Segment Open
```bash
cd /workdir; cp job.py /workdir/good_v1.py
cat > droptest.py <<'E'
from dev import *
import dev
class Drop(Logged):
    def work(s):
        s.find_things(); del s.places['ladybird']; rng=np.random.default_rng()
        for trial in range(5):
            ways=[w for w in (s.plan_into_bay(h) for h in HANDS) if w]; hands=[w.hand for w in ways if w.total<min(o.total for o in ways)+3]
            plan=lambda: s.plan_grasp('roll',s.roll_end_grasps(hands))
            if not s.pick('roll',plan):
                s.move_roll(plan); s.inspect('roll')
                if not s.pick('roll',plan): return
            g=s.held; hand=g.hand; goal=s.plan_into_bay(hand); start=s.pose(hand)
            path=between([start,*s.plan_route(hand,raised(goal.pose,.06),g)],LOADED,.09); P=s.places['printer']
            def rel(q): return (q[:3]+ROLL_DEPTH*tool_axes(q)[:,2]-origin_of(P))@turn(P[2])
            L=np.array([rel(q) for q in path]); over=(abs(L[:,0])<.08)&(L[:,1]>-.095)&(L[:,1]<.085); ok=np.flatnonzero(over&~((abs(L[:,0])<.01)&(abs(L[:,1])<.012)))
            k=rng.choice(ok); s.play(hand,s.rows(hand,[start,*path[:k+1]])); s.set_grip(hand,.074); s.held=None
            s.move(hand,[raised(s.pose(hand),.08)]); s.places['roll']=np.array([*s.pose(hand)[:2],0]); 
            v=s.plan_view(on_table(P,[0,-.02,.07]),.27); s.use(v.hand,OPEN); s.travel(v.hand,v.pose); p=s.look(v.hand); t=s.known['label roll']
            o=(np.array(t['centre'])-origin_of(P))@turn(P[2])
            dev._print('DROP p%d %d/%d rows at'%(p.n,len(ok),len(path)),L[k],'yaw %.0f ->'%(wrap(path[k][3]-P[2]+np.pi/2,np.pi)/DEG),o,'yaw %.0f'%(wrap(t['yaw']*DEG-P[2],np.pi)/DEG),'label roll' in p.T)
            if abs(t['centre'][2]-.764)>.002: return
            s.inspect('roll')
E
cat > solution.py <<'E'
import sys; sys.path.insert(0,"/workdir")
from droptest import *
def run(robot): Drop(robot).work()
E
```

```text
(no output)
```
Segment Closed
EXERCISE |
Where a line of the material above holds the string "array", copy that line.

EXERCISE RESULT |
            L=np.array([rel(q) for q in path]); over=(abs(L[:,0])<.08)&(L[:,1]>-.095)&(L[:,1]<.085); ok=np.flatnonzero(over&~((abs(L[:,0])<.01)&(abs(L[:,1])<.012)))
            s.move(hand,[raised(s.pose(hand),.08)]); s.places['roll']=np.array([*s.pose(hand)[:2],0]); 
            o=(np.array(t['centre'])-origin_of(P))@turn(P[2])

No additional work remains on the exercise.